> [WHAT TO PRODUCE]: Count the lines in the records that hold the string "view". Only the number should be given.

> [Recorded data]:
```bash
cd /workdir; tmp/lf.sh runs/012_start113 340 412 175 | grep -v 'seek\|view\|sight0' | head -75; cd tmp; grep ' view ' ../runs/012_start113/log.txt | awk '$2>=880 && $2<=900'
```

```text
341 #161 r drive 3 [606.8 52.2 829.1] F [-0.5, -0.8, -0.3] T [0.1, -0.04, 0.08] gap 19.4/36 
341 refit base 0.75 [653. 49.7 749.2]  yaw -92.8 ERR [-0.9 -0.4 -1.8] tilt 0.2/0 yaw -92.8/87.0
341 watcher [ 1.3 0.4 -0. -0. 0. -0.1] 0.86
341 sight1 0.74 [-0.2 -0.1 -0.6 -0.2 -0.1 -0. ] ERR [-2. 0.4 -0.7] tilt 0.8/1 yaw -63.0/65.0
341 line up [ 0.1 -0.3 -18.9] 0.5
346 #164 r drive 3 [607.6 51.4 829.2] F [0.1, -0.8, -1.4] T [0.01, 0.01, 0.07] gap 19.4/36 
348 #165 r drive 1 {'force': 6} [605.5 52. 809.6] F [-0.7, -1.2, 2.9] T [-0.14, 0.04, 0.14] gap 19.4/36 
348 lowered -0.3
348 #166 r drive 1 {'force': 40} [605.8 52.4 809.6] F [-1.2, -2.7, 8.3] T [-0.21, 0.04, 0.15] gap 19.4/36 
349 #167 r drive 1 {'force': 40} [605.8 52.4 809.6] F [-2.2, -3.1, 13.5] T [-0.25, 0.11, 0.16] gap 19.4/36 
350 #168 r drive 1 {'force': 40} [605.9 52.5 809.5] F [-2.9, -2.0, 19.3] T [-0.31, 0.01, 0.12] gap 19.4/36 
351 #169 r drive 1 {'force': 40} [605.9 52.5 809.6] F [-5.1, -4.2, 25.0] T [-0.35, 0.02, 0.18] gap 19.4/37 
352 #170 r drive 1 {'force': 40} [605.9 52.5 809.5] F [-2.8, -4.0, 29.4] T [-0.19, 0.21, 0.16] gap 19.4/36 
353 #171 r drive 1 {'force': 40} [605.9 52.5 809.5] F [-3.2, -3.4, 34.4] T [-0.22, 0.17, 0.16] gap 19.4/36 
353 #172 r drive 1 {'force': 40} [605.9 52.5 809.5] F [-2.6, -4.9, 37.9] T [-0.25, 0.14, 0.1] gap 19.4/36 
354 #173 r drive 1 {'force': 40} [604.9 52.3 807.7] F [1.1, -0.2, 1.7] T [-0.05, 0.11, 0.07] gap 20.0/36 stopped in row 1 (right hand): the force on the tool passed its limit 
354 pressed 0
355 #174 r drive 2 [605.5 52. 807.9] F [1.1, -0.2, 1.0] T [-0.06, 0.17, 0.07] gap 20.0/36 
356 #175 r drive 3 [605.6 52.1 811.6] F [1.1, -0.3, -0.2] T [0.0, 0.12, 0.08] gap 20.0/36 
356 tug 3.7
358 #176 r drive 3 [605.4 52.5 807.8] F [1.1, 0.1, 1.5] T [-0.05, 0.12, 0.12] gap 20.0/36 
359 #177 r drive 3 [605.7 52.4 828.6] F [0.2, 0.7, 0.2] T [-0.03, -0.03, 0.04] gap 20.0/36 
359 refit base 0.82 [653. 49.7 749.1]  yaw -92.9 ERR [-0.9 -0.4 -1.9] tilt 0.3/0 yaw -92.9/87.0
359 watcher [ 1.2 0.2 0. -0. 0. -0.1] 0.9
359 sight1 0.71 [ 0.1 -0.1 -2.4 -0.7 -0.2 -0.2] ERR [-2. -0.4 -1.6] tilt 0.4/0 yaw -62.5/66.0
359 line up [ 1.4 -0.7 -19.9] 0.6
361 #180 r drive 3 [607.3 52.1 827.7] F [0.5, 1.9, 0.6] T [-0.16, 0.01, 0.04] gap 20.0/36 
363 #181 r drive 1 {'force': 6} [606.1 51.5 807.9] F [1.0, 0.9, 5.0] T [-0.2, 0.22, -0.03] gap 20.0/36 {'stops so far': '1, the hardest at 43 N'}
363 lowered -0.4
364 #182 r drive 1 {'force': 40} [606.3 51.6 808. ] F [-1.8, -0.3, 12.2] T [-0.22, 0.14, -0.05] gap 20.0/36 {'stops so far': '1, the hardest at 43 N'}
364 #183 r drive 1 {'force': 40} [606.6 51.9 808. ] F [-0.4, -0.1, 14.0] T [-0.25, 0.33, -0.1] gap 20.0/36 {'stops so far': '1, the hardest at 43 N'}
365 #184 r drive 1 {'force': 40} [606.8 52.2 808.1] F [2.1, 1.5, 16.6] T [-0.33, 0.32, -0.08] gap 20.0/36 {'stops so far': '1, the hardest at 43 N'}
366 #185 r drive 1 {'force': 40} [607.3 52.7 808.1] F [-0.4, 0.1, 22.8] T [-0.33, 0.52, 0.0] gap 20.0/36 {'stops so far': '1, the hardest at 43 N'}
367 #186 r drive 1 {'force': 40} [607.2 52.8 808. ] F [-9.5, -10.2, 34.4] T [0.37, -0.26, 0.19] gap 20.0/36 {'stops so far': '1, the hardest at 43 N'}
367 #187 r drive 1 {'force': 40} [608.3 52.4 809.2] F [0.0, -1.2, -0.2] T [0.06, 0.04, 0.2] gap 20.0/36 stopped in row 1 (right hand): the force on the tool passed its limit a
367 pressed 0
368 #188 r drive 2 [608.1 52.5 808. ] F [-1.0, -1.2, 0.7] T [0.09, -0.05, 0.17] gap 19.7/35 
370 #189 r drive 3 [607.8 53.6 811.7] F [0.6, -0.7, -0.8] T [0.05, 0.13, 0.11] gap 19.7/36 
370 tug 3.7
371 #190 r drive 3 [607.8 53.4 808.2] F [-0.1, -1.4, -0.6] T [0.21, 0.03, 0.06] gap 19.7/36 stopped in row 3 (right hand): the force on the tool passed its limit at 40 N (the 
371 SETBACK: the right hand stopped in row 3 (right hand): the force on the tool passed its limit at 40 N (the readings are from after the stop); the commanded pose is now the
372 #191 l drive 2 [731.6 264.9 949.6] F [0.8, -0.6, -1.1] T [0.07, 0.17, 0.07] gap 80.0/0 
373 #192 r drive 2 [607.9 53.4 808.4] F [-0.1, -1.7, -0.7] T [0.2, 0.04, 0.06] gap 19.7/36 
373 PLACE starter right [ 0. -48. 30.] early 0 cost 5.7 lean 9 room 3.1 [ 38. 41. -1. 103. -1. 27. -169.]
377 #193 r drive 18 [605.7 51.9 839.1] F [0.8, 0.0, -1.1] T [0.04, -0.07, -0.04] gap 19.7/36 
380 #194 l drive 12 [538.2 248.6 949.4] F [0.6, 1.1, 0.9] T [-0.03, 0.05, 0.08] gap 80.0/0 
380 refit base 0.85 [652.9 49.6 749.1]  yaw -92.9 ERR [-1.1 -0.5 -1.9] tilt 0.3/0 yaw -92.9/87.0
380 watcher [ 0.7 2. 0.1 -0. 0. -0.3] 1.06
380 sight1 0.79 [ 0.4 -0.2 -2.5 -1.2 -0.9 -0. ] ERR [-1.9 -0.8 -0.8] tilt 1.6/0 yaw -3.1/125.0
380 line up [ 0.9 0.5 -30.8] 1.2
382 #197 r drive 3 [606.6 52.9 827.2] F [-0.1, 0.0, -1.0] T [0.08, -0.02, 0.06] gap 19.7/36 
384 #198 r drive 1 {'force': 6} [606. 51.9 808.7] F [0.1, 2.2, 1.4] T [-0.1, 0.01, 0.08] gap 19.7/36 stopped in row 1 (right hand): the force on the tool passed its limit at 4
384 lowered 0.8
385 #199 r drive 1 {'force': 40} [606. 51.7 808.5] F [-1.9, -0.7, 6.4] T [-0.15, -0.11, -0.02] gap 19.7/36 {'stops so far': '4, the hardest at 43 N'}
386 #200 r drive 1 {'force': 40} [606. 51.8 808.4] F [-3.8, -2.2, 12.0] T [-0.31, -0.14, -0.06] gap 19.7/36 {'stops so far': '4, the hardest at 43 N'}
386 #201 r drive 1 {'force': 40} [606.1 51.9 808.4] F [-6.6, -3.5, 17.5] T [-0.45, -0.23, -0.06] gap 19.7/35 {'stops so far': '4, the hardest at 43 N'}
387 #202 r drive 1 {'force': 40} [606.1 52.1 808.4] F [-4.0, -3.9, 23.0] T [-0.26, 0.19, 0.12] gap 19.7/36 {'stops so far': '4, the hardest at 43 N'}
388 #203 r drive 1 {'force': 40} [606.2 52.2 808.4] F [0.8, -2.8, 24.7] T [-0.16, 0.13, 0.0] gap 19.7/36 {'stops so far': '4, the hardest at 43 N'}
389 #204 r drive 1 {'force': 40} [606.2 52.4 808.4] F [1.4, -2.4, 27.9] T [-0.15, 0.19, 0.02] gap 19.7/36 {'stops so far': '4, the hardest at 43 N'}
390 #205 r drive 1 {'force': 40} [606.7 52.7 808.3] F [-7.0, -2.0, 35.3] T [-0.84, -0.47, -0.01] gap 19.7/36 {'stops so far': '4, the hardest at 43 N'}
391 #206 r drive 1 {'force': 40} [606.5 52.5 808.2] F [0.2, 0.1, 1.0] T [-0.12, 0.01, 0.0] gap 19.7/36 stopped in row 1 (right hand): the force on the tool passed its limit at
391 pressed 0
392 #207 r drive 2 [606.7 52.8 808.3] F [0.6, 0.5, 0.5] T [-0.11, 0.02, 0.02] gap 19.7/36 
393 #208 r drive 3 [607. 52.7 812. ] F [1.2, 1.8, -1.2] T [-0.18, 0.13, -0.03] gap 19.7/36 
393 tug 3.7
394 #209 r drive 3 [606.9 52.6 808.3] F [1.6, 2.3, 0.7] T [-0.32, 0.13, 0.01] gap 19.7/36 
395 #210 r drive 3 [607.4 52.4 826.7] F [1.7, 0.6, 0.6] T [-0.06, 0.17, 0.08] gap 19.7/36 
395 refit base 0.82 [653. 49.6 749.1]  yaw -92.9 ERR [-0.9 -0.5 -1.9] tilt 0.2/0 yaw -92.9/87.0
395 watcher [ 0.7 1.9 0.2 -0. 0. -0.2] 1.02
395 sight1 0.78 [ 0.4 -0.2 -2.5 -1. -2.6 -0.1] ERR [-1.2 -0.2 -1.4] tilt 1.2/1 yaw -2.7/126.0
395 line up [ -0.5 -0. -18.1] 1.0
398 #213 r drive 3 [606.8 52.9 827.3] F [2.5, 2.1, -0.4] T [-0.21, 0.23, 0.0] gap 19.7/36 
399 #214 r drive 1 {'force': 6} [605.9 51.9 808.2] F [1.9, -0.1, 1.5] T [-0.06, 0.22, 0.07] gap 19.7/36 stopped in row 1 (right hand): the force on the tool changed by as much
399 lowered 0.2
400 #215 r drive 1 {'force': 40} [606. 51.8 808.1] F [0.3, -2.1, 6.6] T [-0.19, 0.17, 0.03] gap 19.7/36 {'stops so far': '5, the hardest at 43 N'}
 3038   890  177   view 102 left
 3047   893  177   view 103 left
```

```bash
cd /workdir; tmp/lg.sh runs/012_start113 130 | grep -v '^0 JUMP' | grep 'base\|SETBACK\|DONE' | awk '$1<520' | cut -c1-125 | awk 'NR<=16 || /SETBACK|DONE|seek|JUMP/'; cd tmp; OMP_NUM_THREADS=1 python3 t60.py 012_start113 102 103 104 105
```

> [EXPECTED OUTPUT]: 3